Site information
- Type: Military airfield
- Controlled by: United States Army Air Forces

Location
- Coordinates: 41°49′47.96″N 012°20′09.34″E﻿ / ﻿41.8299889°N 12.3359278°E

Site history
- Built: 1943
- In use: 1943-1944

= Ponte Galeria Airfield =

Abandoned military airfield in Italy

Ponte Galeria Airfield is an abandoned World War II military airfield in Italy, located approximately 11 km northeast of Fiumicino, 15 km west-southwest of Rome.

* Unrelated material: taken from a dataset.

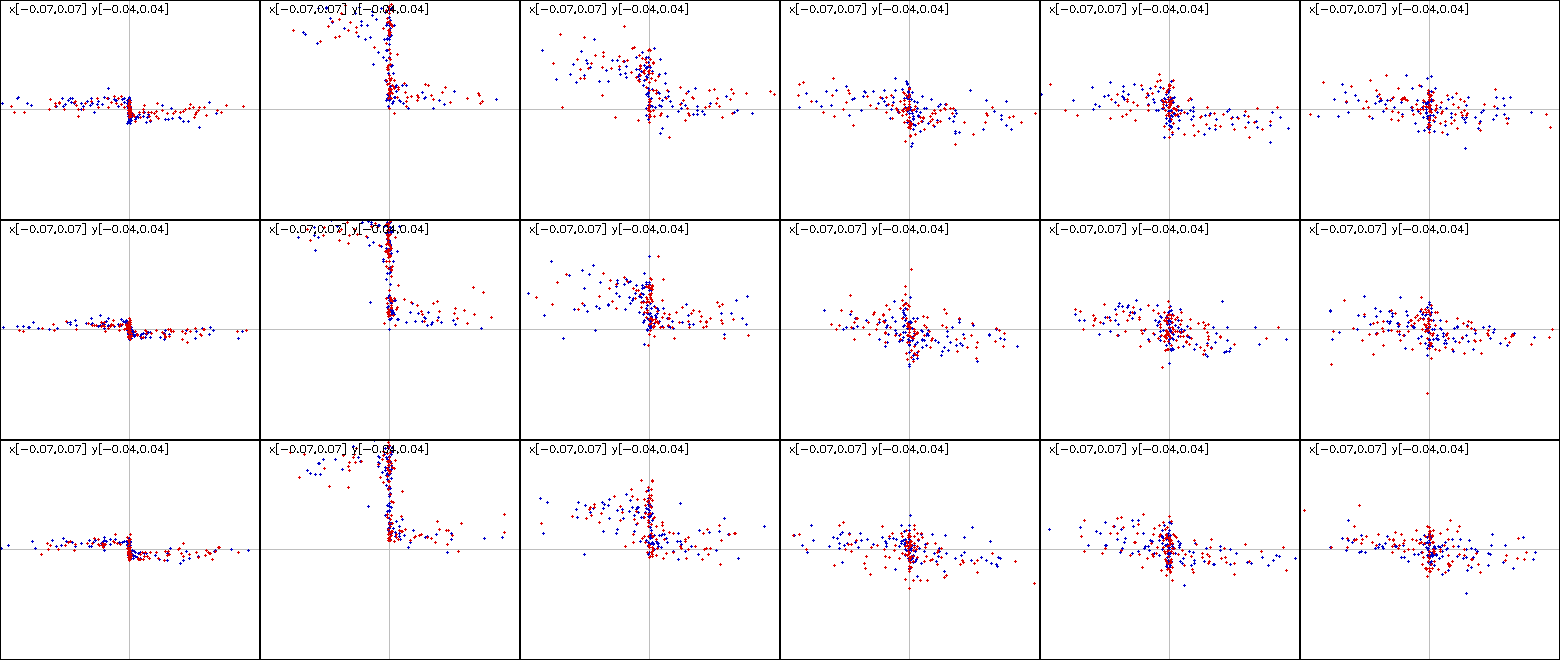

It was an all-weather temporary field built by the United States Army Air Force XII Engineer Command using a graded earth compacted surface, with a prefabricated hessian (burlap) surfacing known as PHS. PHS was made of an asphalt-impregnated jute which was rolled out over the compacted surface over a square mesh track (SMT) grid of wire joined in 3-inch squares. Pierced Steel Planking was also used for parking areas, as well as for dispersal sites, when it was available. In addition, tents were used for billeting and also for support facilities; an access road was built to the existing road infrastructure; a dump for supplies, ammunition, and gasoline drums, along with a drinkable water and minimal electrical grid for communications and station lighting.

Once completed it was turned over for use by the Twelfth Air Force 47th Bombardment Group.

The 47th first arrived at the airfield on 10 June 1944, flying A-20 Havoc aircraft. The group stayed briefly, moving to Ombrone Airfield on 27 June

When the 47th pulled out, the airfield was dismantled and abandoned. Today, the airfield is now reclaimed by agriculture, with little or no evidence of its existence.